He "has a fluency and range on the instrument that would have seemed impossible a few years ago...like a trombone version of John Coltrane's tenor saxophone sound." (Robert Palmer, NY Times).

 

"The most prominent trombonist of his generation." (Gene Seymour, NY Newsday)

 

"Anderson is a true and total original." (Fred Bouchard, Jazz Times)

 

"Ray's chops are phenomenal - from swooping legato to breakneck staccato, from the nastiest growls to the sweetest whimpers - but it's evident that he's not about technique, that he'll sometimes altogether forget technique. It's the feeling he's playing,..." (Michael Bourne, Downbeat)

 

"Ray Anderson's trombone chops have the strength of tensile steel and the flexibility of latex, and his technique allows him to play whatever ideas enter his mind. What enters it has large components not only of beauty but of whimsy and nonsense. In addition to the range of Yma Sumac and tonal variety approximating that of a 16-piece band, Anderson has taste." (Doug Ramsey, Jazz Times)

 

"In recent years, Ray Anderson has all but revolutionized trombone technique. He not only plays faster with more variations of tone and timbre than his contemporaries, but also injects extraordinary energy and feeling into his music, be it a basic blues, a tricksy original or a straightahead blowing vehicle." (Chris Parker, BBC Music Magazine)

 

"Anderson burns and buzzes and nuzzles the airstream like Ben Webster, none of his trenchancy nor distortions detracting from the beauty."

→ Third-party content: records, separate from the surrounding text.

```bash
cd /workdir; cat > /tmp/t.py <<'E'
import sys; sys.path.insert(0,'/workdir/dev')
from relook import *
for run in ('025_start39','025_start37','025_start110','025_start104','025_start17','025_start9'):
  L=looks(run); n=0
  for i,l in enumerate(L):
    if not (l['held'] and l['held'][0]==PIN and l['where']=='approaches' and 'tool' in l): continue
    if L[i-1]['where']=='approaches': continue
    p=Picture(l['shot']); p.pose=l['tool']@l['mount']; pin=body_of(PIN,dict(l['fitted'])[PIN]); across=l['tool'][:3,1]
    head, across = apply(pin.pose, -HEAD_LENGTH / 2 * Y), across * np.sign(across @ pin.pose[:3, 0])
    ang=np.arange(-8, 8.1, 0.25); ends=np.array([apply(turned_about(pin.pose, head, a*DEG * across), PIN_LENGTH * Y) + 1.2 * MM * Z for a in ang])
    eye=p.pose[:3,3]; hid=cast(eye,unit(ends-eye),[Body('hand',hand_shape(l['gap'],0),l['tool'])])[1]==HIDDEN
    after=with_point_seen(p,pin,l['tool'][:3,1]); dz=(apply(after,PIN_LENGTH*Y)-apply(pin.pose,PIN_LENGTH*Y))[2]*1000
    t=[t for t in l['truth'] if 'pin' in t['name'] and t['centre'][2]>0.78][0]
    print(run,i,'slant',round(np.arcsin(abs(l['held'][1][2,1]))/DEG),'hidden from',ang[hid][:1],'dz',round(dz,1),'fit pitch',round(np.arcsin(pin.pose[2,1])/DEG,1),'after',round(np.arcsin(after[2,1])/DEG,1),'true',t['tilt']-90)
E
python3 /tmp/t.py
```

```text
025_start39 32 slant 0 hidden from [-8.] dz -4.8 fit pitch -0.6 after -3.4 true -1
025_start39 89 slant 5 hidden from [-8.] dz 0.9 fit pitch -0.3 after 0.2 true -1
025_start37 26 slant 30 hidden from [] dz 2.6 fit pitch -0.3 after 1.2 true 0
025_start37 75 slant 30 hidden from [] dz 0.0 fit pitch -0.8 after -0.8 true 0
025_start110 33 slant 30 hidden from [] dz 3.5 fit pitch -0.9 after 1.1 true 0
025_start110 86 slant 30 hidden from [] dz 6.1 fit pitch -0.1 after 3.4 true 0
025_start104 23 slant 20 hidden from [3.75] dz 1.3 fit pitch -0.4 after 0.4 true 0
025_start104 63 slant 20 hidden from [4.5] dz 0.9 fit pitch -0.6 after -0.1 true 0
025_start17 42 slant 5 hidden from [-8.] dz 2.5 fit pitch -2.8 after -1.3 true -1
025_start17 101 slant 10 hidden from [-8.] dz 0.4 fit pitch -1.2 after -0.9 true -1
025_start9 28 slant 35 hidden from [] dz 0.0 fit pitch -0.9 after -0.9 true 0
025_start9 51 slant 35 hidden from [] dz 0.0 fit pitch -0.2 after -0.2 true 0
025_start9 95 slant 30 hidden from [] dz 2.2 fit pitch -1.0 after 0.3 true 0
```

(Brian Case, Melody Maker)

 

"Ray Anderson carries on like a handsome devil, scatting up a storm in his husky, ecstatic voice, dancing like a Chaplin on amphetamines, and above all playing his trombone." (L'Hebdo, Lausanne, Switzerland)

 

Since the mid 70s Ray Anderson has proven to be one of the most inventive creative improvising musicians. Still on the scene and now in his sixties his instincts seem as inventive as ever.

(Cadence Magazine, June 2016, Robert D. Rusch)

 

Anderson's vivid tone and mercurial phrasing elevates the proceedings. Whether unleashing tortuous chromatic runs, avant-gutbucket smears, or plangent cries, his optimistic deportment always shines.

Troy Collins, All About Jazz; November 20, 2016

 

“Ray Anderson gets a lot of the human voice into his trombone sound - a talking, throat-clearing, guttural sound that harks back to jazz's rude beginnings.” Kevin Whitehead, Ntional Public Radio’s Fresh Air.